Il problema sono i produttori schiacciati da pochi soggetti della grande distribuzione, che a loro volta si rifanno su migranti senza documenti o con documenti precari.
Le istituzioni
Spesso si dice che le istituzioni non fanno nulla per risolvere questi problemi. In realtà dovrebbero fare meno. Con l’attuale politica di “accoglienza”, infatti, si creano i ghetti negando i documenti. Quale altra prospettiva rimane a chi è arrivato in Italia e viene “diniegato”? Cosa vogliamo fare di queste persone? Realisticamente non saranno espulse; non possono andare in un altro paese europeo, come magari desiderano, perché appena arrivano a Ventimiglia vengono respinti.
Così il Cara di Foggia o i ghetti di Borgo Mezzanone, Rosarno, Castel Volturno sono popolati da persone che hanno ricevuto un rifiuto: alcuni sono impegnati da 5 anni in ricorsi e procedimenti giudiziari per ottenere i documenti. Cinque anni della vita di una persona ingabbiata dalla burocrazia.
In questo modo si creano serbatoi di manodopera a costo zero per le imprese. E non parliamo delle imprese siciliane o calabresi ma di quelle del Chianti.
Grazie al Ministero dell’Interno, i centri sono diventati un serbatoio di manodopera
Di fronte a questa disponibilità cosa fanno? Vanno nei centri e si riforniscono, magari attraverso un mediatore. Prendono braccia gratuite che lo Stato consegna, lo stesso Stato che poi fa la legge anti-caporalato e si impegna contro la “nuova schiavitù”. C’è un ministero che crea il problema e c’è un ministero che prova a risolverlo. È una situazione schizofrenica, sembra il film di Chaplin in cui il bambino rompe la finestra e Charlot arriva col vetro nuovo.
Queste persone, dopo tutto quello che hanno passato in Libia o in mezzo al mare, non hanno alcuna possibilità. Non conoscono la lingua, e non è detto che nei centri qualcuno gliela insegni; magari vivono i traumi delle torture subite; in più devono trascorrere anni dentro una burocrazia assolutamente incomprensibile, incomprensibile anche per noi.

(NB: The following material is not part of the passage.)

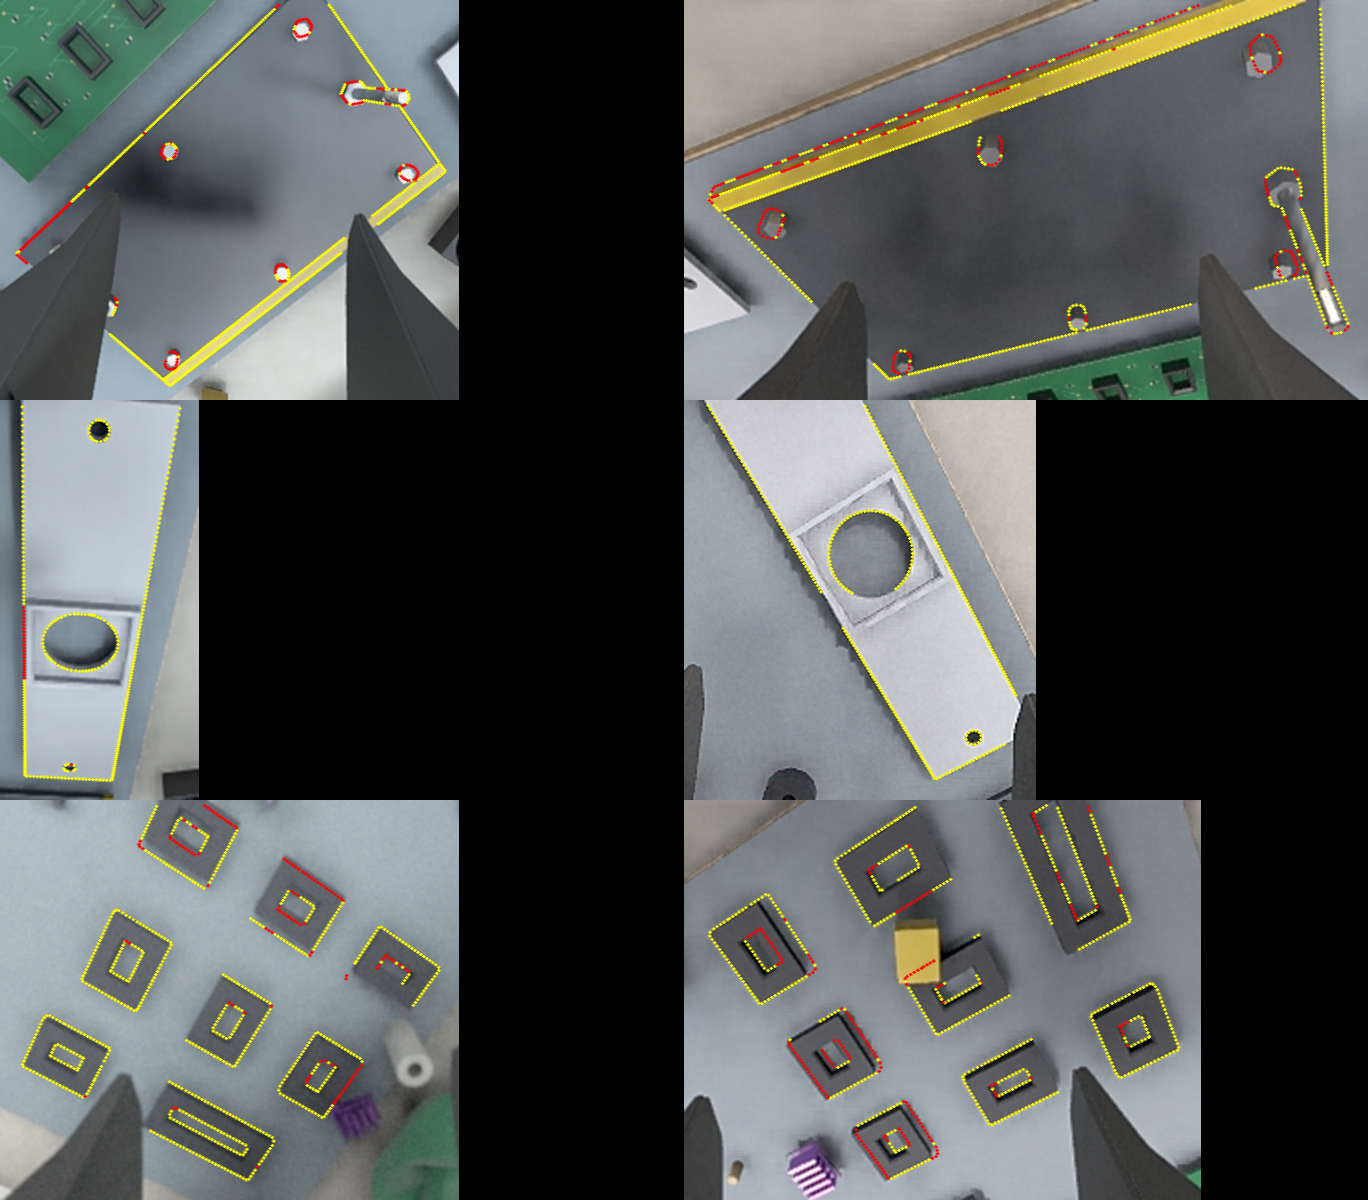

C’è chi brucia cinque anni della sua vita in una burocrazia incomprensibile
Che senso ha? Devi raccontare una storia commovente, se non ti credono diventi irregolare. Devi fare un primo e poi un secondo ricorso. Un avvocato truffatore ti convince che se lo paghi risolve tutto. Intanto perdi il diritto all’accoglienza e finisci nel ghetto, dove un connazionale ti ha detto che c’è la possibilità di trovare lavoro, in attesa ovviamente dei documenti.
Magari intanto l’avvocato sta a Sassari, il Tribunale a Cagliari e tu a Rosarno. Gli atti giudiziari viaggiano e non ti trovano. Tu non capisci nulla di quello che accade, se non che c’è sempre da pagare.
Così si moltiplicano le difficoltà di persone già vulnerabili, altro che l’accoglienza di cui tutti parlano, questa è la realtà.
Gli africani
Alla fine, osservando i ghetti sempre identici, rimane la sensazione – rafforzata dai pregiudizi che tutti abbiamo – che niente cambia perché in fondo gli africani sono così, al loro paese vivevano così e noi abbiamo già tanti problemi. Come al solito siamo innocenti.
Invece gli africani sono completamente diversi tra loro, è un’ovvietà ma bisogna ripeterlo ogni giorno. A Rosarno in dieci anni ho visto gente del tutto differente, per esempio operai neri con l’accento veneto perché lavorano da anni lì, lavoratori che con la crisi hanno perso il lavoro. Ma erano sindacalizzati, inseriti nella nostra società. Per loro le campagne del Sud erano uno shock, una retrocessione incredibile rispetto alla situazione precedente.
I ghetti sono lo specchio della nostra società, non della povertà dell’Africa
Non hanno accettato violenza e sopraffazione e sono stati l’anima della rivolta del 2010.
Gente ovviamente diversa da chi è appena arrivato dalla Libia, non conosce la lingua e si trova ingabbiato in una burocrazia che non comprende.
Sono tipologie completamente differenti: persone che vedono nell’Italia il paese dove hanno provato a costruire un’esistenza e altri che non vedono l’ora di andare via ma non possono.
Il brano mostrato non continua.